CAIRO: A new report paints a grim picture of the effect of the global economic crisis on unemployment rates in Egypt.
The Center for Trade Union and Workers Service (CTUWS) which published the report, estimates that half a million Egyptians will lose their jobs in 2009.
It refers to figures released by the Central Agency for Public Mobilization and Statistics (CAPMAS) according to which 88,000 people lost their jobs in the first three months of 2009, raising unemployment rates in Egypt to 8.8 percent.
While CAPMAS places the number of unemployed at 2.2 million, non-governmental sources estimate that the true number is double this figure, according to CTUWS.
That the reverberations of the global economic crisis would be felt domestically was inevitable CTUWS says, pointing to the fact that 75 percent of Egypt’s GDP is derived from trade and 32 percent of Egyptian exports are destined for the US market. In addition, two thirds of foreign direct investment over the past two years has come from the US and Europe.
As a result, the report says, Gross Domestic Product growth will fall in 2009 to between 3.5 percent and 4.1 percent.
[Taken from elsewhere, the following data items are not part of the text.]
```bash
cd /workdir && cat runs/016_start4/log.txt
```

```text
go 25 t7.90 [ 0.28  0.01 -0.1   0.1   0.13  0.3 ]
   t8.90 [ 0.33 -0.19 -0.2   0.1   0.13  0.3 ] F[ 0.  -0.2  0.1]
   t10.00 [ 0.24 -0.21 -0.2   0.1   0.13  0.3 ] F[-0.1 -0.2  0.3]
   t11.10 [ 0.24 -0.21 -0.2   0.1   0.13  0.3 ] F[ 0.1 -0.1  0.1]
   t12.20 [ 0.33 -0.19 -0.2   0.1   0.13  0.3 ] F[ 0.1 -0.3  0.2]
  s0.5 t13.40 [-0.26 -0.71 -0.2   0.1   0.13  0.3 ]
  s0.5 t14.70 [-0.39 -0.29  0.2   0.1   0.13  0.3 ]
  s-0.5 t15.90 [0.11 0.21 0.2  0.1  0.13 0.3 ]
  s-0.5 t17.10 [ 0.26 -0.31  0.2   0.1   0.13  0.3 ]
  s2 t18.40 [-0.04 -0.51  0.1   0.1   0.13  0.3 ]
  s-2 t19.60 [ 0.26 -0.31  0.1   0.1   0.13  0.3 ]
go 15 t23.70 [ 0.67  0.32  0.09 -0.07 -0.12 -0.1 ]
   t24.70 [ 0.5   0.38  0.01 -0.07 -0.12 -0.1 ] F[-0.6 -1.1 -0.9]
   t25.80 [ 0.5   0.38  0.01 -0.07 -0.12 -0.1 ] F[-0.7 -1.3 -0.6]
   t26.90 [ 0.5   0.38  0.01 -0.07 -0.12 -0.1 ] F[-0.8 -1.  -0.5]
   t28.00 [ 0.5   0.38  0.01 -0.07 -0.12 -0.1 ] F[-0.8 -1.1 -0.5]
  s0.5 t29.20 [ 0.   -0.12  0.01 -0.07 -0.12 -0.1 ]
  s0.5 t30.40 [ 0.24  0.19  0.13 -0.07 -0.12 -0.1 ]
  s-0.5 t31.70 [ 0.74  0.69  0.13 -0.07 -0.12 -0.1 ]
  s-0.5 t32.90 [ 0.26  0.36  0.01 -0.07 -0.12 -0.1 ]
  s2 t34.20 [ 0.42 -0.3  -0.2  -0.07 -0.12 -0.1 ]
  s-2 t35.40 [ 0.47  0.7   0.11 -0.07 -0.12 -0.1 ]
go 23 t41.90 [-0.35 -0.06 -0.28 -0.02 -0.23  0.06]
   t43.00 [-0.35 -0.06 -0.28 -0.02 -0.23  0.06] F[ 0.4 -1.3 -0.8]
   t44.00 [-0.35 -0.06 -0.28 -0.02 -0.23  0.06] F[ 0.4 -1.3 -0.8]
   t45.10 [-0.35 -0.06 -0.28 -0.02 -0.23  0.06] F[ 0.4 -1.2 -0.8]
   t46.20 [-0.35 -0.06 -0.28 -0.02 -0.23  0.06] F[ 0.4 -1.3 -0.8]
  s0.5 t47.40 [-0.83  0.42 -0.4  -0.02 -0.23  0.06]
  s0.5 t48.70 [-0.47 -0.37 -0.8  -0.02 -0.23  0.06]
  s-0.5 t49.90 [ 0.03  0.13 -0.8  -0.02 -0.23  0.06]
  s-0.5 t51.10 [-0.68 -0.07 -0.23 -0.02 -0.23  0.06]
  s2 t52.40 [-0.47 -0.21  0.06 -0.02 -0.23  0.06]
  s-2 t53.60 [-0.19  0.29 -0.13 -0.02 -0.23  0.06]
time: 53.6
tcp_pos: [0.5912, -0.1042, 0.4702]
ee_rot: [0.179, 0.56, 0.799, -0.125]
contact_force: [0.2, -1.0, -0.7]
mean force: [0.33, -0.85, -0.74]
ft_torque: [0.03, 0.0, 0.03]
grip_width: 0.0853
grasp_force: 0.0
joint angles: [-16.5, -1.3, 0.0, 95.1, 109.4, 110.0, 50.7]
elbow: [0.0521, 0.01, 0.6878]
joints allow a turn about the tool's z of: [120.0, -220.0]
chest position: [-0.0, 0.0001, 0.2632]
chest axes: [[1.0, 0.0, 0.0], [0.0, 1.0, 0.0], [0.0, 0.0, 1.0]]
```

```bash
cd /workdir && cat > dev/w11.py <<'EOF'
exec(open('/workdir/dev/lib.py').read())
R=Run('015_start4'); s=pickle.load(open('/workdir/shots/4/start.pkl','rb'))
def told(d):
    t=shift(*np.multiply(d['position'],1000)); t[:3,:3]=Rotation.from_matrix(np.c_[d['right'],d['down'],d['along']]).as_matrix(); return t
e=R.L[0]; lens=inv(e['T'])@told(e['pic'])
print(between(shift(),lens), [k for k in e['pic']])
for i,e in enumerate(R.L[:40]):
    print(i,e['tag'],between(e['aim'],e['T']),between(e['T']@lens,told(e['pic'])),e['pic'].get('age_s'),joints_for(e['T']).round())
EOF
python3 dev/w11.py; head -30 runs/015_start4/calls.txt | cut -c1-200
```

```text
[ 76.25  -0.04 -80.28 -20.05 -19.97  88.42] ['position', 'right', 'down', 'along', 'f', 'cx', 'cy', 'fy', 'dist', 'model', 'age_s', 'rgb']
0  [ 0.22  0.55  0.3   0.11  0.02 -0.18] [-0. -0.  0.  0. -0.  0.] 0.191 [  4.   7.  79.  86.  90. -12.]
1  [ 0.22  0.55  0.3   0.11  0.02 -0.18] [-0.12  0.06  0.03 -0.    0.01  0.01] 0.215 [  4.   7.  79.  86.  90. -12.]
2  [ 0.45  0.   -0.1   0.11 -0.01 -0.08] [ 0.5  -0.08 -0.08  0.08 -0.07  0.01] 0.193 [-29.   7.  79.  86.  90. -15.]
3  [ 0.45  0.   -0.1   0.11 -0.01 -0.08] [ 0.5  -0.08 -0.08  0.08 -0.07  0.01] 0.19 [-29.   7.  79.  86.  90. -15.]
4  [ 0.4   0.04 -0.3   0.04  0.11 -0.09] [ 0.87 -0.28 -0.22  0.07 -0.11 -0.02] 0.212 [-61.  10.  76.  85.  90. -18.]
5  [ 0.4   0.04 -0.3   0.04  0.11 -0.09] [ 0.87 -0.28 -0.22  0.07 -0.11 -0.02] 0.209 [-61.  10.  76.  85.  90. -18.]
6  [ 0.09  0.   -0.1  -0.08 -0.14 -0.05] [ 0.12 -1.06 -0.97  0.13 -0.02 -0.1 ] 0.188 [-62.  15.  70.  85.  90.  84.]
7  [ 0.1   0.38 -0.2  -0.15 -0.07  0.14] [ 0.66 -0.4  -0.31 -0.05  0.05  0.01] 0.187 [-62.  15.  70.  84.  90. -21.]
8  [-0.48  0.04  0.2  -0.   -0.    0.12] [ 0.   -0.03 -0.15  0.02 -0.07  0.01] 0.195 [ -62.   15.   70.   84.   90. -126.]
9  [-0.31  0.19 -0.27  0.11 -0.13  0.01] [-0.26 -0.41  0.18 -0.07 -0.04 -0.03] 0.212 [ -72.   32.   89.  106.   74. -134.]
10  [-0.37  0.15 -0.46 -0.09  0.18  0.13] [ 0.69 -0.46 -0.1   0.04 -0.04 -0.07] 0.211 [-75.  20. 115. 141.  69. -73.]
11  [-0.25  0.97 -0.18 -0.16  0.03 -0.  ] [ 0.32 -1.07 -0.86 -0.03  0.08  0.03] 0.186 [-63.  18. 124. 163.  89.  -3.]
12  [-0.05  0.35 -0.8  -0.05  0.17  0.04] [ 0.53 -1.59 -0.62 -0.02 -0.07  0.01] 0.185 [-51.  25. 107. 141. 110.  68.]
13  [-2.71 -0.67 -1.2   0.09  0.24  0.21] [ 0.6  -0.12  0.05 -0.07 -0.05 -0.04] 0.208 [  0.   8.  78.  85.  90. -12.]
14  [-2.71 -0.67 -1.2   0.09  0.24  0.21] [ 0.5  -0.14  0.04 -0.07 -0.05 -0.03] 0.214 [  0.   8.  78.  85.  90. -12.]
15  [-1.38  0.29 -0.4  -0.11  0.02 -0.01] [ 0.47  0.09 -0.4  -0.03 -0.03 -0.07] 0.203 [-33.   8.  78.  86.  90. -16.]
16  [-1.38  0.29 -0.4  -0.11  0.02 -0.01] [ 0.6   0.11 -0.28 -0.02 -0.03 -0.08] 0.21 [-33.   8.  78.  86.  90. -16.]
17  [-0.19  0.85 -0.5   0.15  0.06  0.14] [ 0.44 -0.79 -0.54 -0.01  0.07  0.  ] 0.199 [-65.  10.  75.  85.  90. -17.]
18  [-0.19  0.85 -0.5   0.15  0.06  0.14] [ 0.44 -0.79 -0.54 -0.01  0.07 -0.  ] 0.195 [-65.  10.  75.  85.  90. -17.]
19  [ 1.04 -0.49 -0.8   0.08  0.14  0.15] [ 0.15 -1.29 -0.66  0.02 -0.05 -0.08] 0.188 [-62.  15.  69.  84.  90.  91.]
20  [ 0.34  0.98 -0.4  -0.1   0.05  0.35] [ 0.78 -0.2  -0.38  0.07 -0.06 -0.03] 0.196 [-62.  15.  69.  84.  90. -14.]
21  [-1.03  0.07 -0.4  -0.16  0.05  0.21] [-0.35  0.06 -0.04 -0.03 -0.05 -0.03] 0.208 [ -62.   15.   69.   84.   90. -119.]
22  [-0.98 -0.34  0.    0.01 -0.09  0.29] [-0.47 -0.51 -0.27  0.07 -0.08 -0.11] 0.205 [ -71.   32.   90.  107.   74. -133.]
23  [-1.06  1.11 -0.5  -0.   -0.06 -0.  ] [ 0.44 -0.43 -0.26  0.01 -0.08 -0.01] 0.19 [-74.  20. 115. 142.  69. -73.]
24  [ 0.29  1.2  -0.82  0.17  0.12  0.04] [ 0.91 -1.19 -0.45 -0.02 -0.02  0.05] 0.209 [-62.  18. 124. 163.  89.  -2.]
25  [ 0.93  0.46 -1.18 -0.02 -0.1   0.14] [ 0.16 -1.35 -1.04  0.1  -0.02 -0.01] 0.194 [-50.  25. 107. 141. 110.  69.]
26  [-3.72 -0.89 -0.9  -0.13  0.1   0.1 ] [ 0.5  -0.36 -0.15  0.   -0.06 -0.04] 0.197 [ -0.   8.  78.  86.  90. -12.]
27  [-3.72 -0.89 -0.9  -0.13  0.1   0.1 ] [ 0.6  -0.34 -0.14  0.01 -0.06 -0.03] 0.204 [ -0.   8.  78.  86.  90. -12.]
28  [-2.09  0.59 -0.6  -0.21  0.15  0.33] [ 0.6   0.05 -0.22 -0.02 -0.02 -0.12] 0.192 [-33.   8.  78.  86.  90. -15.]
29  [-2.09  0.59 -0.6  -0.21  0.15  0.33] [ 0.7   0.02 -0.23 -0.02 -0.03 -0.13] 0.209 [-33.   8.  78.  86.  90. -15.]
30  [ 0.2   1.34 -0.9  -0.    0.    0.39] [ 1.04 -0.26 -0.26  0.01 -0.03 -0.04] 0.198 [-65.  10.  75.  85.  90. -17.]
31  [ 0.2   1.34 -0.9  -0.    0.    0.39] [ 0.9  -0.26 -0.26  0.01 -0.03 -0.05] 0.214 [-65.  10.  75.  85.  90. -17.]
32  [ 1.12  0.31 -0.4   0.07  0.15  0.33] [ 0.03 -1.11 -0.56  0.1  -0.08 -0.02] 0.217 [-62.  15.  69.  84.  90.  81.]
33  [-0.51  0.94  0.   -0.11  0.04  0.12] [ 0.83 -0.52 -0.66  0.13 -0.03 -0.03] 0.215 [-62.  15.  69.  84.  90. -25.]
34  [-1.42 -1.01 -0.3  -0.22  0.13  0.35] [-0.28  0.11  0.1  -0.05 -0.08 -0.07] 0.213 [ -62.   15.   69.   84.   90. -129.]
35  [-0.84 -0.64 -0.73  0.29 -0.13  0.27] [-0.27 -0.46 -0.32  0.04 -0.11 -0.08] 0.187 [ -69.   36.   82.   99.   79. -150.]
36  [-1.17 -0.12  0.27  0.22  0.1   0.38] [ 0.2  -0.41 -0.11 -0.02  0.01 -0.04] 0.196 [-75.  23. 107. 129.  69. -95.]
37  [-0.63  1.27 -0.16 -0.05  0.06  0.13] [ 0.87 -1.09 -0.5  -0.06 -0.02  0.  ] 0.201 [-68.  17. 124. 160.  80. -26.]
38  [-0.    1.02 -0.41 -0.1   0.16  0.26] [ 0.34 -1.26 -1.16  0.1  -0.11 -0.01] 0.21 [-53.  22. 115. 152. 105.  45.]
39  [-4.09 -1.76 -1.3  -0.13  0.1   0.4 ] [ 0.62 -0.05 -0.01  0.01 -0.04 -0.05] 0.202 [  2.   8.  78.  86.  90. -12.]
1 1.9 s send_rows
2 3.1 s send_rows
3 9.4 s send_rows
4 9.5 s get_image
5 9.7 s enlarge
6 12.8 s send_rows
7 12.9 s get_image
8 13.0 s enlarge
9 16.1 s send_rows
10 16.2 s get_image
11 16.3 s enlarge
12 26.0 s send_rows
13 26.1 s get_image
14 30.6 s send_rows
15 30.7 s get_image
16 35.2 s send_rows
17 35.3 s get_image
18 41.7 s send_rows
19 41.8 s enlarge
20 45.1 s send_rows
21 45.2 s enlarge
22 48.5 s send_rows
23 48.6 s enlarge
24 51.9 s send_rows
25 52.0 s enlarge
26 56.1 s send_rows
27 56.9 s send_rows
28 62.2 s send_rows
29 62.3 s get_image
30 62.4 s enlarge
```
While government statements initially denied that the Egyptian economy would suffer, the Ministry of Economic Development expects that the net losses resulting from the crisis will total $4 billion in 2009.
The ministry also says that remittances from Egyptians abroad has also fallen by $600 million, while income from tourism in the first quarter of 2009 dropped by more than $2 billion.
CTUWS says that income from the Suez Canal has fallen by about $400 million as a result of the slowdown in the global trade movement.
Quoting a study conducted by the Industrial Modernization Center (IMC) at the beginning of March 2009, CTUWS says that the half a million workers expected to lose their job this year will cost the government LE 2 billion – if it honors its obligation to pay financial welfare to them through the Unemployment Assistance Fund.
IMC manager Adham Nadim revealed that 10 companies have submitted requests to the Unemployment Assistance Fund, but only three have been approved.
The effect of the economic crisis is not only being felt through redundancies; it is also apparent in incentive payment reductions and an increase in working hours at the same time as shift numbers are decreased.
CTUWS assesses this in a study of six industries; tourism, textiles, construction, chemicals, engineering and catering services.
In the textiles and ready-made garments sector, Textiles – in the Port Said General Free Zone for Investment where 48 companies operate as part of the QIZ agreement signed with the United States – more than 1,500 people have been made redundant.
Officials at the General Authority for Investment and Free Zones (GAFI) has called on minister of trade Rachid Mohamed Rachid to increase government support for ready-made garments from 6 percent to 12 percent.
The report quotes laid-off textiles worker Ahmed Morsy as saying that he does not receive any social insurance benefits despite the fact that monthly deductions were made from his salary for this purpose.
CTUWS says that the tourist sector has been most hard-hit by the crisis with activity in popular tourist destination Sharm El-Sheikh dropping by 40 percent.
In response, a number of hotel company and tourist village owners have implemented a new policy of laying off three or four employees every day.
This policy is pursued in order to avoid large group protests by laid-off workers, CTUWS says. Mahmoud Gaballah, a member of the executive board of the Egyptian Chamber of Tourist Establishments affirmed that he has “benefited greatly from this approach, and has laid off over 300 members of his 4,000 staff because he is unable to pay their wages.
CTUWS makes reference to newspapers reports according to which Hamed El-Shiaty, head of the Travco group, told Prime Minister Ahmed Nazif that he will have to make redundant 1,000 of his 11,000 work force if the government does not intervene and lend support.
El-Shiaty says that bookings in Travco’s hotels have dropped by 40 percent.
Officials in the South Sinai and Sharm El-Sheikh Hotel Chambers confirmed that a number of hotels have made temporary workers redundant and given a one-month paid (maximum LE 300) holiday to permanent employees because of the reduction in the rates of activity.
Happy Dolphin, which offers sea trips in Hurghada, laid off 25 workers at the end of January after activity dropped by half.
Company owner Amgad Soryaal Zarei has asked workers to take an unpaid holiday for an unspecified amount of time, and work hours have been increased from eight to 12 hours per day.